Un coup d’avance sur les concurrents
Au moment de prendre le tournant de la 3G, le groupe Oordoo Nedjma sait qu’il a un coup d’avance sur les concurrents. Et il compte bien l’utiliser comme un tremplin pour réaliser ses ambitions. Joseph Ged ne s’en cache pas. Pour lui : « la 3Gest une opportunité pour devenir numéro un en Algérie». Le passage à la 3G, Nedjma en défend l’idée « depuis 2006-2007, parce que après le GSM, la 3G puis plus tard, la 4G, sont une suite logique ». Le groupe s’est bien préparé techniquement : «60 à 70% de nos équipements ont été renouvelés ». Mais aussi commercialement.

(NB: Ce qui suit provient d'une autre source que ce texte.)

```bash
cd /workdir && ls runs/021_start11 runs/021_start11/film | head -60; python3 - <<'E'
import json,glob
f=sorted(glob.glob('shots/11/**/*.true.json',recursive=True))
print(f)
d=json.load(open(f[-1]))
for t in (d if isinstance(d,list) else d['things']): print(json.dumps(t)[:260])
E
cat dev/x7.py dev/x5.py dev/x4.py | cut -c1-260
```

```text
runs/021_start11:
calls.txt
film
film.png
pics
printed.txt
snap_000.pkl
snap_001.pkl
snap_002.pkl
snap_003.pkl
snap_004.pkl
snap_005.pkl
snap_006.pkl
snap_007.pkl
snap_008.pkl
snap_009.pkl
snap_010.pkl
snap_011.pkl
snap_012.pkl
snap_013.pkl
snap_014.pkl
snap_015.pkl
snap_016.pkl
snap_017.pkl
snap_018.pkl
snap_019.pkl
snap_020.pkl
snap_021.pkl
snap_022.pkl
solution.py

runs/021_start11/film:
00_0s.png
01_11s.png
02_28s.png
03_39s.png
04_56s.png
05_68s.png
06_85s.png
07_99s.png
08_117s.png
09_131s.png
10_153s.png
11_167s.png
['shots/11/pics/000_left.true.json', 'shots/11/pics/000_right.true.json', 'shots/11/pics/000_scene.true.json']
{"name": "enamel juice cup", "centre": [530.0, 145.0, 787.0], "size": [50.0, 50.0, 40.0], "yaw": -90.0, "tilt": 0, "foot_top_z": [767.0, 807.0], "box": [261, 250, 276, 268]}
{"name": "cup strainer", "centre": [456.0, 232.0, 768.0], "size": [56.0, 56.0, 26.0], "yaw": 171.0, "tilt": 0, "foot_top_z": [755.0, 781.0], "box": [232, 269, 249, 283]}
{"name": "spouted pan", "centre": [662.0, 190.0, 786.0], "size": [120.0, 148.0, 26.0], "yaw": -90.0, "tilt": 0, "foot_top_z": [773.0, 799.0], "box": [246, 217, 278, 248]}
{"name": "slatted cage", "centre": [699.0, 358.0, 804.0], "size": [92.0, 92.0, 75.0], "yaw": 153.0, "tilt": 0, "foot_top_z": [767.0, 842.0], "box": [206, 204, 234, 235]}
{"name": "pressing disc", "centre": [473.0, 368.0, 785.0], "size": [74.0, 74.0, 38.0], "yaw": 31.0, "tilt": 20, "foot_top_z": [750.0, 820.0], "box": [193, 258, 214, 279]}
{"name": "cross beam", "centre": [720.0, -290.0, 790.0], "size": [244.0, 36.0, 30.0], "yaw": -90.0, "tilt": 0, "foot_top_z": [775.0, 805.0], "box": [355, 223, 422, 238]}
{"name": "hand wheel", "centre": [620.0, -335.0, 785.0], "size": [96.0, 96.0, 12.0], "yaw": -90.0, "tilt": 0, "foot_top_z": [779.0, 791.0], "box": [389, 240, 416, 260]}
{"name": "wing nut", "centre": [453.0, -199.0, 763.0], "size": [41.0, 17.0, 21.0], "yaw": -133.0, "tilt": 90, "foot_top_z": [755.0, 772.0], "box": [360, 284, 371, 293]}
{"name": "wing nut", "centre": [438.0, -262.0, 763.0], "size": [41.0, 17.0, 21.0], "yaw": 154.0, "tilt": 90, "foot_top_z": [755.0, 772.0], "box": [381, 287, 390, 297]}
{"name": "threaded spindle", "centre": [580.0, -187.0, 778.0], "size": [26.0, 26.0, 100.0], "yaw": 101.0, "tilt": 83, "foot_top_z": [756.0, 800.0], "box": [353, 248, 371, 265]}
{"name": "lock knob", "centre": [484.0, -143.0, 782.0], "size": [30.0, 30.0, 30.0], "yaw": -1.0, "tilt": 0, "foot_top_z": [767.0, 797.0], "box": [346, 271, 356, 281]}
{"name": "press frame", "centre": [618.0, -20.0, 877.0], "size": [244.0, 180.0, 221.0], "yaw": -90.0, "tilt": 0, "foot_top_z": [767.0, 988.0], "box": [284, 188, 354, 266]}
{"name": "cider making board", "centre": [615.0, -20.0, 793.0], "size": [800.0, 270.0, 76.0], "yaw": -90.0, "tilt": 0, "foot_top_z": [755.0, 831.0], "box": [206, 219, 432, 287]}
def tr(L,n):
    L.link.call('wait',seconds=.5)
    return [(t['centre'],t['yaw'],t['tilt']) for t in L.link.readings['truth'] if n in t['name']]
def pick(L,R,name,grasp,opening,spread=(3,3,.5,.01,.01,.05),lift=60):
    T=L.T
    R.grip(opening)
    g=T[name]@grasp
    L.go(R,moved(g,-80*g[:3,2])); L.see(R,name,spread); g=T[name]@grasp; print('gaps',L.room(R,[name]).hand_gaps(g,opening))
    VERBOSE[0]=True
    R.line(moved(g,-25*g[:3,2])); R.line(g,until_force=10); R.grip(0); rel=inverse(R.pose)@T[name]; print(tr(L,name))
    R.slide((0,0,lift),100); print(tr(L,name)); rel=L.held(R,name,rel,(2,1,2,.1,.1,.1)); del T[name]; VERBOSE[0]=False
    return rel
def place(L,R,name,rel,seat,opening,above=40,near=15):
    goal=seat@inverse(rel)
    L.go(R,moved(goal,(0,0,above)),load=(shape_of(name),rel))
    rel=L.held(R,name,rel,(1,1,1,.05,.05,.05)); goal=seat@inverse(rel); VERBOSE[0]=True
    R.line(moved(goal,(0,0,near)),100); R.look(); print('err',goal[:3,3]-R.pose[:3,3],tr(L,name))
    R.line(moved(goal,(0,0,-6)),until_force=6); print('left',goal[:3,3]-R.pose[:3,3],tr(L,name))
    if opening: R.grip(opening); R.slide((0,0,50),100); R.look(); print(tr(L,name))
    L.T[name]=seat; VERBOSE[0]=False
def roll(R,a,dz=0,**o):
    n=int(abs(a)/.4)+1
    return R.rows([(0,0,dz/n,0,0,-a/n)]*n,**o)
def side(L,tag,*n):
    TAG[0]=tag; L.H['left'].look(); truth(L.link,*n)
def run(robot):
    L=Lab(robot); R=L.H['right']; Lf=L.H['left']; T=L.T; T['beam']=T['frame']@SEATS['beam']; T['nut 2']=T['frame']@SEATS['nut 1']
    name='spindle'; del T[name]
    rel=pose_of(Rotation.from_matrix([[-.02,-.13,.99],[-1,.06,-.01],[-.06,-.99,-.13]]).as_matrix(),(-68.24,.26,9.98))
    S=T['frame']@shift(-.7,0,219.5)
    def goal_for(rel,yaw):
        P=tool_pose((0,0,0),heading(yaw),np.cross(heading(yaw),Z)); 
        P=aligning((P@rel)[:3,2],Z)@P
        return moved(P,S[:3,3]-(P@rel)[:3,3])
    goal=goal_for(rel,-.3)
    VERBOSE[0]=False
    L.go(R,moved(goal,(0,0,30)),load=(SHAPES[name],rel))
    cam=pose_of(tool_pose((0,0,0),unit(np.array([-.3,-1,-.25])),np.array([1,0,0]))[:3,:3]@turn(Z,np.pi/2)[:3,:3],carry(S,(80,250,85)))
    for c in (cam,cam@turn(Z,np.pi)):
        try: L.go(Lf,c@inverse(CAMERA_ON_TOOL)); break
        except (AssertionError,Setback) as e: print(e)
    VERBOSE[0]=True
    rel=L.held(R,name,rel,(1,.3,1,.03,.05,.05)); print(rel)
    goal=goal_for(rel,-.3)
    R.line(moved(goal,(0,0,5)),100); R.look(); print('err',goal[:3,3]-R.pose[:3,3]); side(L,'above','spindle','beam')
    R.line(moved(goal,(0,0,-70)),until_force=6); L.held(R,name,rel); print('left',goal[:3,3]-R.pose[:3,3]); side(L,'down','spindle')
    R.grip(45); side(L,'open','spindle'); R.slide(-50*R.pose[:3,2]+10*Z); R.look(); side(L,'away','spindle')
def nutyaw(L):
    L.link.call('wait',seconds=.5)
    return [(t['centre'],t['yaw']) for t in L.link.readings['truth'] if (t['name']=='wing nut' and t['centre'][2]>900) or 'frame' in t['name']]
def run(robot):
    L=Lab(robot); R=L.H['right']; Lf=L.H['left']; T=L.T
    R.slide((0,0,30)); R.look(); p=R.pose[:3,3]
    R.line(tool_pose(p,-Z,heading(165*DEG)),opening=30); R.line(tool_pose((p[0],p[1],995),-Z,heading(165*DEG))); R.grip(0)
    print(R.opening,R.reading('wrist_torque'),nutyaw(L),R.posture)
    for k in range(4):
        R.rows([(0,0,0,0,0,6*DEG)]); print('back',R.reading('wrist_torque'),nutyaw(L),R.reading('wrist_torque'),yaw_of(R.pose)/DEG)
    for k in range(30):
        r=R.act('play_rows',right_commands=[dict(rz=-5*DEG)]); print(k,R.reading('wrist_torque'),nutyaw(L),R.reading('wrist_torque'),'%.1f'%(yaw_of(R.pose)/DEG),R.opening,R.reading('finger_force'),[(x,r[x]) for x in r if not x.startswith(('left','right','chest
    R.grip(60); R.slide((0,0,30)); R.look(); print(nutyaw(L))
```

Son « positionnement data » depuis 2004, lui permet de disposer d’un réservoir de 3 millions d’abonnés pour la 2G-EDGE, « ce qui est un record mondial pour un opérateur ». D’où sa position de pointe pour dénoncer tout nouveau frein au moment du lancement de l’opération et réclamer que le secteur marche au rythme de l’opérateur le plus performant en évitant un « nivellement par le bas ».
Encourager le contenu made in Algeria
Un coup d’avance aussi sur la construction d’un écosystème autour de l’internet mobile à haut débit. Pour développer le marché du «contenu made in Algeria», Ooredoo a signé un partenariat avec l’Agence nationale de développement des PME pour mettre des fonds et demain le marché de ses 10 millions d’abonnés à la disposition des meilleurs start-up algériennes, dont une dizaine seront sélectionnées chaque année pour être soutenues. Un coup d’avance enfin sur les projets d’entrée en Bourse « Notre souhait et notre volonté, c’est avant tout de faire participer nos clients et le public algérien en général à notre succès et nous voulons ensuite dynamiser le marché financier en Algérie, » assure Joseph Ged. Le PDG de Ooredoo a ajouté que cette ouverture se fera à hauteur de 10 à 15 pour cent du capital de l’entreprise, « en fonction de la liquidité du marché ». Il annonce des rencontres en janvier 2014 avec la nouvelle équipe dirigeante de la Cosob, pour «passer à la phase concrète».